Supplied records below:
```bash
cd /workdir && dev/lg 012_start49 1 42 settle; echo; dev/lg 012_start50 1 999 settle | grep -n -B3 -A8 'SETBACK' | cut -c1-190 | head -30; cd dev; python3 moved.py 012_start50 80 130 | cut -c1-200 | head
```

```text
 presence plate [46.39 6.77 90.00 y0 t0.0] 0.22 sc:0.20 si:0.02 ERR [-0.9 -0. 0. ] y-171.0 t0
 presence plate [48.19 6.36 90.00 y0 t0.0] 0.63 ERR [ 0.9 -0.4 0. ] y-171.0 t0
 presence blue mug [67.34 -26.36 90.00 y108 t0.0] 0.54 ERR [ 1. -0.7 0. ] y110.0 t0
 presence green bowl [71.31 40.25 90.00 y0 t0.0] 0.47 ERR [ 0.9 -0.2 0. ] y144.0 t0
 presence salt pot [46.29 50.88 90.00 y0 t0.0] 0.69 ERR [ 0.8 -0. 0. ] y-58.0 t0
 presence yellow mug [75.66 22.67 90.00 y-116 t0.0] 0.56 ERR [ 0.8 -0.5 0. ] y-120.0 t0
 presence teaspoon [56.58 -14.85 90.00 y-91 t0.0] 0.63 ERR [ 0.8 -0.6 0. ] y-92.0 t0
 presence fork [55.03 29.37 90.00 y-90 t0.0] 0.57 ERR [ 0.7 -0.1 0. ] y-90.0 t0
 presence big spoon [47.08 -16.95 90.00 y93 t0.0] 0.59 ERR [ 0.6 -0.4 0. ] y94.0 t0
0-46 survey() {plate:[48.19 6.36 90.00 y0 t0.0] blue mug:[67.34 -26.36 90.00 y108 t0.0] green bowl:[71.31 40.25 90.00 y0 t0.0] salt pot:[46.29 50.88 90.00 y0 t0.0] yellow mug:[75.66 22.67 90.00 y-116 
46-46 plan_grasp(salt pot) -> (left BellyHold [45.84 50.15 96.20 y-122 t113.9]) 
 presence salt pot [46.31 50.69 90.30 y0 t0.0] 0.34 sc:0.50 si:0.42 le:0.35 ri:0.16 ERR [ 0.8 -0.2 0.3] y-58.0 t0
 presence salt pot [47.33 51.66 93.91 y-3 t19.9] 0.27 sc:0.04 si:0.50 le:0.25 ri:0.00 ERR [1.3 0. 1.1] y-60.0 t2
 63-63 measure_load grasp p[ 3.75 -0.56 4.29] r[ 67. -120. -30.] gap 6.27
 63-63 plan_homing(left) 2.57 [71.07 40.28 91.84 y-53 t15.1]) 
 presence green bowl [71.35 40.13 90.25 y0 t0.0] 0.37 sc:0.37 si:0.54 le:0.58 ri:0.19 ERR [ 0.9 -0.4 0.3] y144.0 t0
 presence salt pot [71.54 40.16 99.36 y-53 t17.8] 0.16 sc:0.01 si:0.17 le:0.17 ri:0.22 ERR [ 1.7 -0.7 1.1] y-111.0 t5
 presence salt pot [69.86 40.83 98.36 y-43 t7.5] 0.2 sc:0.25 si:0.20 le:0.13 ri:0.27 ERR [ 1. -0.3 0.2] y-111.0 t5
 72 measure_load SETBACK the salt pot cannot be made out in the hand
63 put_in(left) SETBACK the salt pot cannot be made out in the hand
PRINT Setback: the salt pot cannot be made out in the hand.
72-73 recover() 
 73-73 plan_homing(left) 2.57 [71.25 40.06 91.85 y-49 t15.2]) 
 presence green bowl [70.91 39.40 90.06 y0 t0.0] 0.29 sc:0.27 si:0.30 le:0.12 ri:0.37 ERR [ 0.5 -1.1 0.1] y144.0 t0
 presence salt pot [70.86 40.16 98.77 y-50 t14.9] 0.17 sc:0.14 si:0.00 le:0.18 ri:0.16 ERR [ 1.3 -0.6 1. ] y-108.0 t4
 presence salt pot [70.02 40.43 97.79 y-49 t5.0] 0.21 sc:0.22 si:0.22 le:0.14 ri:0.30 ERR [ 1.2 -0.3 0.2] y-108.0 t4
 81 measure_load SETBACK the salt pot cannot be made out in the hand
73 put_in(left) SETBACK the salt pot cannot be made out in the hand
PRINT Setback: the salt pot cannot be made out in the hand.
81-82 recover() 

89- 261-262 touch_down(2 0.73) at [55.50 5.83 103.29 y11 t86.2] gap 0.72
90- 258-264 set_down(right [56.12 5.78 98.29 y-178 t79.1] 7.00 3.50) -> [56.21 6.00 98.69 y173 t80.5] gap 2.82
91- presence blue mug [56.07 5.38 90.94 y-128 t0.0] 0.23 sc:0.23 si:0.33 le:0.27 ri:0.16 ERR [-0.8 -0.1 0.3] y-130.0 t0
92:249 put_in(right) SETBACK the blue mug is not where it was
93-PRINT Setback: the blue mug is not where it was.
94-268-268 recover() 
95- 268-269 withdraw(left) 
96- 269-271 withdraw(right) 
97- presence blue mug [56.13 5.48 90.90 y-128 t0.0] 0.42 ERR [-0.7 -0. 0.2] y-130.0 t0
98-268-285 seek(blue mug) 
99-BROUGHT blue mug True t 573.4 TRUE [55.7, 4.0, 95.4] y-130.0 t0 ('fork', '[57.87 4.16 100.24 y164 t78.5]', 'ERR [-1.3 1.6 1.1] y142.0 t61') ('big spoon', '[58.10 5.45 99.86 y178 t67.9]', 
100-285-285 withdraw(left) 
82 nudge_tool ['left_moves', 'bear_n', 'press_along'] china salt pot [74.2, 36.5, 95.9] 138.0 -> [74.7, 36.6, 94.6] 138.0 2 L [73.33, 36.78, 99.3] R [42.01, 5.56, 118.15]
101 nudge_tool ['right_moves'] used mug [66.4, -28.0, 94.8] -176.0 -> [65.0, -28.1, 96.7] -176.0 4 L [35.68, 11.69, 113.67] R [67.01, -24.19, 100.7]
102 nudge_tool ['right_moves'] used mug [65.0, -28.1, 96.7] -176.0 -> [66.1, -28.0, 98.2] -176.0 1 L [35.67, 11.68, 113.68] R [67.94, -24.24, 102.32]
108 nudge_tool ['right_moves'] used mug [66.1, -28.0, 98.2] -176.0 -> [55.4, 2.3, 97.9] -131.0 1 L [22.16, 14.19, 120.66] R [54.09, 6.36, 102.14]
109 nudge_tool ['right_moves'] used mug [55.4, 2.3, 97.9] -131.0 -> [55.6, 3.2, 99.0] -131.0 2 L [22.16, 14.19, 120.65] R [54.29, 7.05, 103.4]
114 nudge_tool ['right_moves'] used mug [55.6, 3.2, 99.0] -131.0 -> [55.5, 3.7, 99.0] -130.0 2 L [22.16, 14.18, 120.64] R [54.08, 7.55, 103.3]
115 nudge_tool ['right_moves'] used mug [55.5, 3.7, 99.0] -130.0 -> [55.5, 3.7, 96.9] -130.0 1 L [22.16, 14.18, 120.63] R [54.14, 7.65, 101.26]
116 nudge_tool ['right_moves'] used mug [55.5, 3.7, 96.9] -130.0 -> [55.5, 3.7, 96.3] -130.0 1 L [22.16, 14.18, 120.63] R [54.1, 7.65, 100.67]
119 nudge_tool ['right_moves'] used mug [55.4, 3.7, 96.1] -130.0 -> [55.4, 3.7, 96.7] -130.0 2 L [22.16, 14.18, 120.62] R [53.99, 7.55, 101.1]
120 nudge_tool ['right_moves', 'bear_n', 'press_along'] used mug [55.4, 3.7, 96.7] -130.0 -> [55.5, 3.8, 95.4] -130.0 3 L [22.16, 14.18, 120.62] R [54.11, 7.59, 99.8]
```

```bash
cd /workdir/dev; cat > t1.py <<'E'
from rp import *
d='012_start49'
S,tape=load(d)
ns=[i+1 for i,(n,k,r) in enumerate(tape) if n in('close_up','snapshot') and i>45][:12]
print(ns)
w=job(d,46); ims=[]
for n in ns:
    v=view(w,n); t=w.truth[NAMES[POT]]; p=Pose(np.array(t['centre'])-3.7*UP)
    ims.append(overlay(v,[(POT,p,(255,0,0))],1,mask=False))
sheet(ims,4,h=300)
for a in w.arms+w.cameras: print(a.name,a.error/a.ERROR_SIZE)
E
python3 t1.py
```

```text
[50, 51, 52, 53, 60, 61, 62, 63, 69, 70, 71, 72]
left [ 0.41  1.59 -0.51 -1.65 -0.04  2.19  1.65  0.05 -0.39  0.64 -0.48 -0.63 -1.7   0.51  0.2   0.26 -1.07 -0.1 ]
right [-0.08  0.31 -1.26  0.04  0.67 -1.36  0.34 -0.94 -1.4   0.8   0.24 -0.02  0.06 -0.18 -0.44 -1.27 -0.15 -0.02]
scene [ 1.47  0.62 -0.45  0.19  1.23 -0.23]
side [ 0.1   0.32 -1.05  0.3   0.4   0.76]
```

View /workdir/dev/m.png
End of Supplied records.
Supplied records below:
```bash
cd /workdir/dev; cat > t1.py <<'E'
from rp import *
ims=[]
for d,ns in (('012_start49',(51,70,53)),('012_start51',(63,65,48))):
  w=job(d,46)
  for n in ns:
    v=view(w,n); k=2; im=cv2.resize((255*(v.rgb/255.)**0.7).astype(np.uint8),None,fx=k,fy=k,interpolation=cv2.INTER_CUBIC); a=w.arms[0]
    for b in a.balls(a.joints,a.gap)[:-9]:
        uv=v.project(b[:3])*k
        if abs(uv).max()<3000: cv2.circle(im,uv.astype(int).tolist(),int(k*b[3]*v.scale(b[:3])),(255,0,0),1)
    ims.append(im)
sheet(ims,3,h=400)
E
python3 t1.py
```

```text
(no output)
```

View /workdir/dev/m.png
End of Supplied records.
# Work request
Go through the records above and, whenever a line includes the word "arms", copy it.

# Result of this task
for a in w.arms+w.cameras: print(a.name,a.error/a.ERROR_SIZE)
    v=view(w,n); k=2; im=cv2.resize((255*(v.rgb/255.)**0.7).astype(np.uint8),None,fx=k,fy=k,interpolation=cv2.INTER_CUBIC); a=w.arms[0]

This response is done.